Making music in the Shenandoah Valley

Virginia Business
January 2005

Who said craftsmanship was dead? At Taylor and Boody Organbuilders in Staunton, employees still build by hand every component of elaborate pipe organs. They make the keys, bellows and playing action, cast and hammer the metal used for the pipes, carve the wooden casework and test the final instrument for performance. “We follow very strictly this Old World approach,” explains co-owner John Boody. “Everything by hand, everything made in our own workshop. That’s what people want.”
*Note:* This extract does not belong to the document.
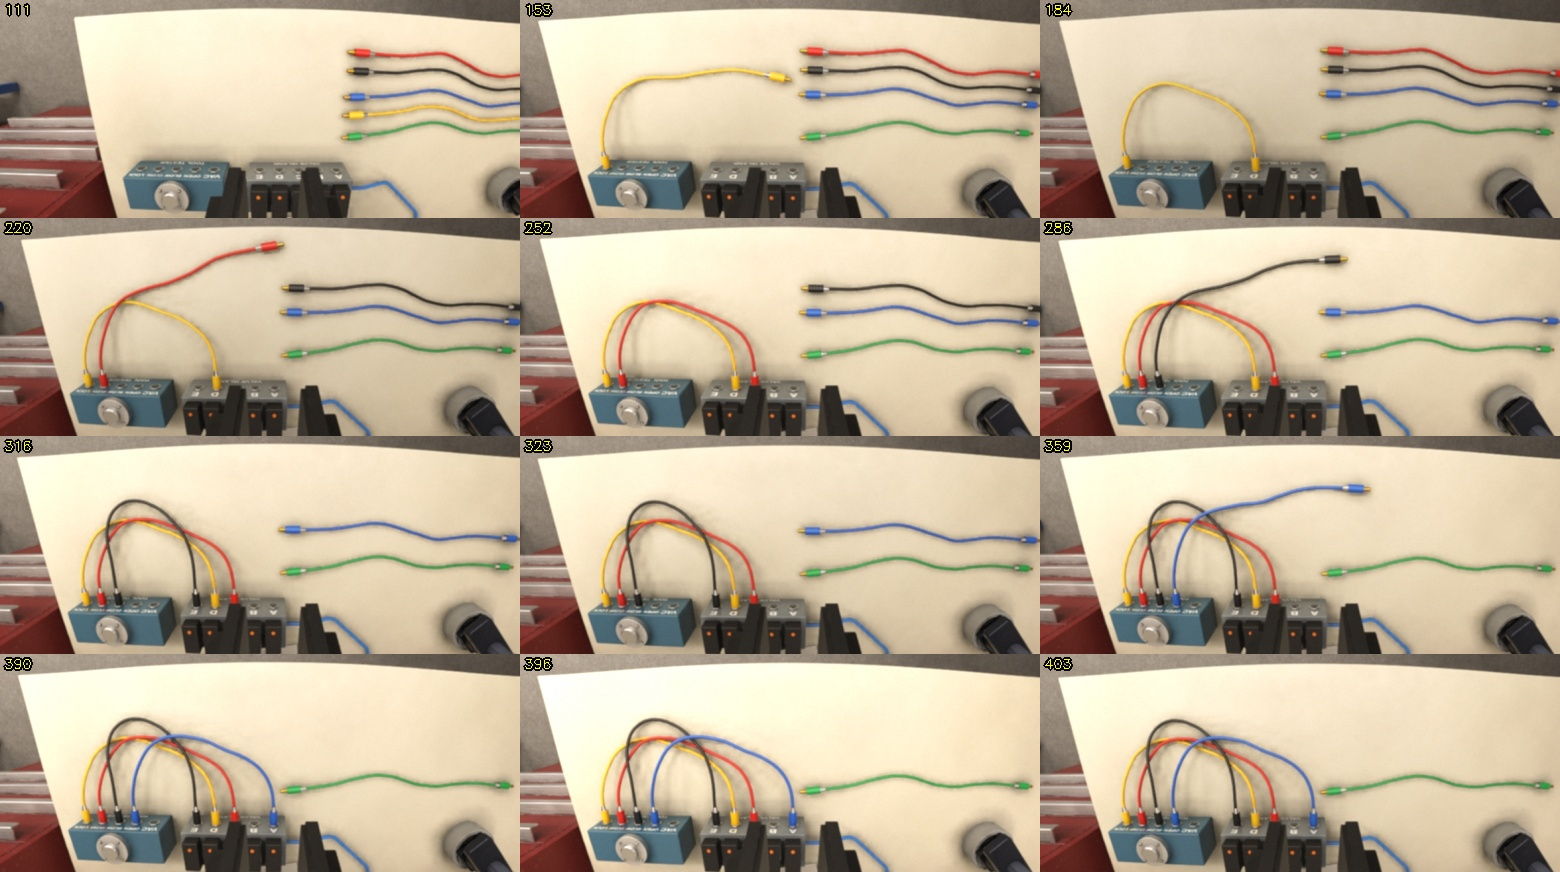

Recent clients include Yale University, which contracted to build a pipe organ for its Marquand Chapel, and the Old Salem Moravian Community in Winston-Salem, N.C., which has relied on the company to restore several historic Tannenberg organs. Taylor and Boody’s work can also be seen in St. Margaret’s School in Tokyo; the Harvard Business School Chapel; the Oberlin Conservatory in Ohio; the Lee Chapel at Washington and Lee University; and The College of the Holy Cross in Worcester, Mass.

Not surprisingly, Boody and co-owner George Taylor equate business performance with quality. The partners like to have a hand in all aspects of the business. As a result, they are content to produce just seven or eight organs each year.

For the first time since starting the business in the late 1970s, Taylor and Boody are expanding their facility, long housed in a former brick schoolhouse. The 5,000-square-foot addition will enable the company, which has gross revenues of nearly $1 million, to separate operations and move materials more efficiently.